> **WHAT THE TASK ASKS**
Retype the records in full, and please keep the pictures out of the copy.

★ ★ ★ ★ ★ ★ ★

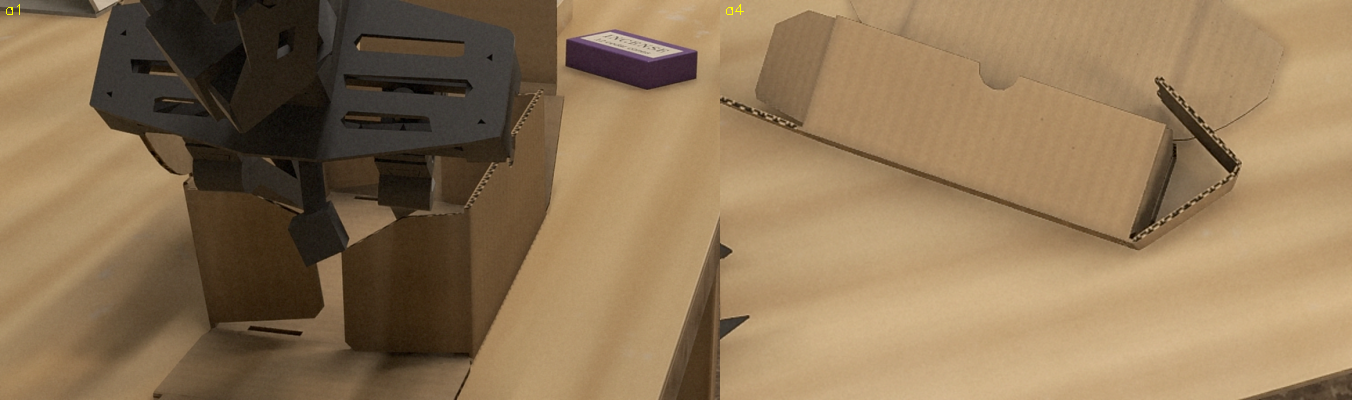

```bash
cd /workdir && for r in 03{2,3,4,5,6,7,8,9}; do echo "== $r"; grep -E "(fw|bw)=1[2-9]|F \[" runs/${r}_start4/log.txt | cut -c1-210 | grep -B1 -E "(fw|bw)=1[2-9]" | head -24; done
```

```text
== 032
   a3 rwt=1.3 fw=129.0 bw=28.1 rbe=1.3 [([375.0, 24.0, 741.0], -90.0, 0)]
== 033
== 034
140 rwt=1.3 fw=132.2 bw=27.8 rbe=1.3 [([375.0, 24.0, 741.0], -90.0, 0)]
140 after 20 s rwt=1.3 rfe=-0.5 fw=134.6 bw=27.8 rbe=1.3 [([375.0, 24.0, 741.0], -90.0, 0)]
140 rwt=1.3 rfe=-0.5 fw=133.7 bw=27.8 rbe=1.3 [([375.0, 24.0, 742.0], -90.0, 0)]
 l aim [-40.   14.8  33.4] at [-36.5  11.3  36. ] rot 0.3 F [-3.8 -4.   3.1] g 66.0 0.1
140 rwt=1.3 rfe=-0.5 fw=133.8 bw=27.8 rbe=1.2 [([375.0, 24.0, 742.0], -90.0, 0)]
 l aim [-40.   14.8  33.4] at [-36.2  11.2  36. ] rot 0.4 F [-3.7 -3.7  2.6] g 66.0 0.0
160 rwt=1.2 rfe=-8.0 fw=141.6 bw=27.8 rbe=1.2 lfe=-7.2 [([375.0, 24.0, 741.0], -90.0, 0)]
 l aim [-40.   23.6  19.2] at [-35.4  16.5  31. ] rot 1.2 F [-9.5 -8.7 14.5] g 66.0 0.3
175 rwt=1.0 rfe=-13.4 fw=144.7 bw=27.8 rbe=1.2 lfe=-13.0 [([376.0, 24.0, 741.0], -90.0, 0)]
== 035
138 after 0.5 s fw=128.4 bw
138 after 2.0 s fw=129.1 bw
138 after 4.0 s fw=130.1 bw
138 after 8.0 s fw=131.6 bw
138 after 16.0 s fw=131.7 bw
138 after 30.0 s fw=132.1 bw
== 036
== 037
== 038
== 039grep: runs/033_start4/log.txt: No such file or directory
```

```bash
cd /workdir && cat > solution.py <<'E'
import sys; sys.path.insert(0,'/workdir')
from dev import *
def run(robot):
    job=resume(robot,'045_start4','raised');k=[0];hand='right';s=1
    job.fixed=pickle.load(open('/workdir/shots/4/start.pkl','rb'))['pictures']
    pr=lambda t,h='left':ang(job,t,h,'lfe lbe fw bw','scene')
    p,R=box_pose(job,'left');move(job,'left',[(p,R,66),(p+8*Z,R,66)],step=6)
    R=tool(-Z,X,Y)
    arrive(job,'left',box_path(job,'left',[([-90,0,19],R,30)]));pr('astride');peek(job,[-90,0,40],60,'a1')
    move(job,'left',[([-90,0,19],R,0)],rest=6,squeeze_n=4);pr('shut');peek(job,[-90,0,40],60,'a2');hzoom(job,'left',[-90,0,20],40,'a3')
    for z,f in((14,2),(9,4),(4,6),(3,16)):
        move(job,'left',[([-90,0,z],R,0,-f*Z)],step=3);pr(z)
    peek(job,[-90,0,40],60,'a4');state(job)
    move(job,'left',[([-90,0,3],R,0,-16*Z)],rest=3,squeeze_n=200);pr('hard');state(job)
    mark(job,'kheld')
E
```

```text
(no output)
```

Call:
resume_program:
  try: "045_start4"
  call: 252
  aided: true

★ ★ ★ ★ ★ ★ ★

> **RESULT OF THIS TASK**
```bash
cd /workdir && for r in 03{2,3,4,5,6,7,8,9}; do echo "== $r"; grep -E "(fw|bw)=1[2-9]|F \[" runs/${r}_start4/log.txt | cut -c1-210 | grep -B1 -E "(fw|bw)=1[2-9]" | head -24; done
```

```text
== 032
   a3 rwt=1.3 fw=129.0 bw=28.1 rbe=1.3 [([375.0, 24.0, 741.0], -90.0, 0)]
== 033
== 034
140 rwt=1.3 fw=132.2 bw=27.8 rbe=1.3 [([375.0, 24.0, 741.0], -90.0, 0)]
140 after 20 s rwt=1.3 rfe=-0.5 fw=134.6 bw=27.8 rbe=1.3 [([375.0, 24.0, 741.0], -90.0, 0)]
140 rwt=1.3 rfe=-0.5 fw=133.7 bw=27.8 rbe=1.3 [([375.0, 24.0, 742.0], -90.0, 0)]
 l aim [-40.   14.8  33.4] at [-36.5  11.3  36. ] rot 0.3 F [-3.8 -4.   3.1] g 66.0 0.1
140 rwt=1.3 rfe=-0.5 fw=133.8 bw=27.8 rbe=1.2 [([375.0, 24.0, 742.0], -90.0, 0)]
 l aim [-40.   14.8  33.4] at [-36.2  11.2  36. ] rot 0.4 F [-3.7 -3.7  2.6] g 66.0 0.0
160 rwt=1.2 rfe=-8.0 fw=141.6 bw=27.8 rbe=1.2 lfe=-7.2 [([375.0, 24.0, 741.0], -90.0, 0)]
 l aim [-40.   23.6  19.2] at [-35.4  16.5  31. ] rot 1.2 F [-9.5 -8.7 14.5] g 66.0 0.3
175 rwt=1.0 rfe=-13.4 fw=144.7 bw=27.8 rbe=1.2 lfe=-13.0 [([376.0, 24.0, 741.0], -90.0, 0)]
== 035
138 after 0.5 s fw=128.4 bw
138 after 2.0 s fw=129.1 bw
138 after 4.0 s fw=130.1 bw
138 after 8.0 s fw=131.6 bw
138 after 16.0 s fw=131.7 bw
138 after 30.0 s fw=132.1 bw
== 036
== 037
== 038
== 039grep: runs/033_start4/log.txt: No such file or directory
```

```bash
cd /workdir && cat > solution.py <<'E'
import sys; sys.path.insert(0,'/workdir')
from dev import *
def run(robot):
    job=resume(robot,'045_start4','raised');k=[0];hand='right';s=1
    job.fixed=pickle.load(open('/workdir/shots/4/start.pkl','rb'))['pictures']
    pr=lambda t,h='left':ang(job,t,h,'lfe lbe fw bw','scene')
    p,R=box_pose(job,'left');move(job,'left',[(p,R,66),(p+8*Z,R,66)],step=6)
    R=tool(-Z,X,Y)
    arrive(job,'left',box_path(job,'left',[([-90,0,19],R,30)]));pr('astride');peek(job,[-90,0,40],60,'a1')
    move(job,'left',[([-90,0,19],R,0)],rest=6,squeeze_n=4);pr('shut');peek(job,[-90,0,40],60,'a2');hzoom(job,'left',[-90,0,20],40,'a3')
    for z,f in((14,2),(9,4),(4,6),(3,16)):
        move(job,'left',[([-90,0,z],R,0,-f*Z)],step=3);pr(z)
    peek(job,[-90,0,40],60,'a4');state(job)
    move(job,'left',[([-90,0,3],R,0,-16*Z)],rest=3,squeeze_n=200);pr('hard');state(job)
    mark(job,'kheld')
E
```

```text
(no output)
```

Call:
resume_program:
  try: "045_start4"
  call: 252
  aided: true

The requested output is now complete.